Arguably the finest and most influential of the African-American newspapers was the Chicago Defender, and its history is the subject of Ethan Michaeli’s important, eloquent, and sometimes flawed book. A kind of institutional biography, The Defender: How The Legendary Black Newspaper Changed America traces the paper’s trajectory for the hundred years since its maiden issue in 1905. For virtually all of that time, the Defender expressed the vision of two men—its founding publisher, Robert S. Abbott, and the nephew who succeeded him, John Sengstacke.

The arc of the Abbott and Sengstacke years includes many of the landmark events in postbellum black America, from the Great Migration to the Double Victory campaign to the Emmett Till murder to the Selma marches to the early political career of one Barack Obama. The centrality of Chicago itself in African-American history allows Michaeli to tell a broad story, at times even international in implications, from a tightly defined focal place, the Defender’s newsroom in the South Side neighborhood known as Bronzeville.

Michaeli has made a major contribution to journalistic history as well as to African-American history. His book provides detailed and insightful portraits not only of Abbott and Sengstacke but of some of their most accomplished reporters and editors, including Ethel Payne and Louis Martin Jr. In compelling set-pieces on such topics as Abbott’s feud with Marcus Garvey and Sengstacke’s complex relationship with the elder Mayor Richard Daley of Chicago, the author embeds in narrative action the newspaper’s guiding ethos. As Michaeli writes of Abbott, “[H]e was a radical proponent of interracialism and committed to the eradication of the laws and customs of discrimination as embodied in the first plank of The Defender’s Platform for America: ‘American Race Prejudice Must Be Destroyed.’ It was a creed that stood in opposition to…racial separatism and black nationalism…one that was as pragmatic as it was forgiving.”

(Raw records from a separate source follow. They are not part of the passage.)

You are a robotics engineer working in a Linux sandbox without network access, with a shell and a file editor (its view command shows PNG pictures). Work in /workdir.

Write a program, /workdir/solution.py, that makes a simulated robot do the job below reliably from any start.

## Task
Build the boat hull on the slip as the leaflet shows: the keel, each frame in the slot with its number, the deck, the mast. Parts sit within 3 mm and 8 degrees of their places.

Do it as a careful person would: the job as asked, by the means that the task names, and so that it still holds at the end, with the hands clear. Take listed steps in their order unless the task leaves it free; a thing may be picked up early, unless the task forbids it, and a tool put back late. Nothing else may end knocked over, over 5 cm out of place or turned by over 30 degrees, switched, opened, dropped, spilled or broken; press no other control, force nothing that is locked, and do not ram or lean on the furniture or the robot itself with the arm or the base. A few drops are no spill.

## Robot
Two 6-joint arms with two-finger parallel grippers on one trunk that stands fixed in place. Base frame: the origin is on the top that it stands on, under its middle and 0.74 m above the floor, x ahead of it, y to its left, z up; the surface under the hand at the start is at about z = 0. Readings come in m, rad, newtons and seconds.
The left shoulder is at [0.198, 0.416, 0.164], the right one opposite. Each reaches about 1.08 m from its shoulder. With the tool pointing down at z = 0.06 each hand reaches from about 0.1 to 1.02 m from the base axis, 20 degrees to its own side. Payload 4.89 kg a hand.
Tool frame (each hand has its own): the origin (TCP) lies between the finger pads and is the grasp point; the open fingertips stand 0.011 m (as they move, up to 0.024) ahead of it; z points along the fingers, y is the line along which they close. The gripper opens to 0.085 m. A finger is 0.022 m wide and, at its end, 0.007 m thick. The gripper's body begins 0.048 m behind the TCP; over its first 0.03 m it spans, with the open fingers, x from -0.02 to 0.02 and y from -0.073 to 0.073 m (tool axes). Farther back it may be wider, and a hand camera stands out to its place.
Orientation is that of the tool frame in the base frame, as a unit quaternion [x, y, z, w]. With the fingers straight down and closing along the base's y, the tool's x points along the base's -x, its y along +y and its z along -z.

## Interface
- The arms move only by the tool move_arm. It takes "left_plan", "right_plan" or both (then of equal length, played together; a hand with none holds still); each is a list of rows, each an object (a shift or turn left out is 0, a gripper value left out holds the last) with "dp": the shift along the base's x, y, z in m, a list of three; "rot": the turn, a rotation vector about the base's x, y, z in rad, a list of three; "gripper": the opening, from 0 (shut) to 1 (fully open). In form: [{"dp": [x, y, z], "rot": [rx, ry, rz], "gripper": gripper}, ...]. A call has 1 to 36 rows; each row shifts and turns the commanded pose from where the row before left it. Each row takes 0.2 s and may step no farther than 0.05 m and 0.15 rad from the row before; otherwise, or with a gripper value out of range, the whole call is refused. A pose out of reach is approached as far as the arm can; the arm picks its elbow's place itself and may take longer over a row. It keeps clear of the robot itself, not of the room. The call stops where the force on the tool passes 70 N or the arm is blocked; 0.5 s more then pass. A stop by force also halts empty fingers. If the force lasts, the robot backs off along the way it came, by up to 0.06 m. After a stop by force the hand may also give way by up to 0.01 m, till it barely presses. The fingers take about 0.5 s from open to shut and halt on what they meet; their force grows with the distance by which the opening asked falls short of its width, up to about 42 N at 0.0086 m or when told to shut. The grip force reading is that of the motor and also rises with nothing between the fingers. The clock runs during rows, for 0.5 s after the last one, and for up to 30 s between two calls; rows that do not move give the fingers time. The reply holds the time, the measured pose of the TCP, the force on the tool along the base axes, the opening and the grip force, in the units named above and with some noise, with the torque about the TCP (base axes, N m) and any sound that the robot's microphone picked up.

For a moment in time, a moment that lasted decades, the Defender brought its combination of activism and respectability to a massive audience. A groundbreaking black student who had been inspired by hearing an aging Frederick Douglass speak, Abbott started the Defender on such shaky financial ground that at one point he had to borrow $50 from a gambling lord to keep it operating. Yet by 1915, the weekly newspaper reached readers all the way from the Mississippi Delta to Africa, Europe, and Asia.  In the years following World War I, with circulation at 250,000, Abbott owned a fourteen-room mansion and a Rolls-Royce. Sengstacke launched a daily edition in 1956, and as of 1960, the Defender had its own building, spin-off editions in other major cities, and a staff of more than 150.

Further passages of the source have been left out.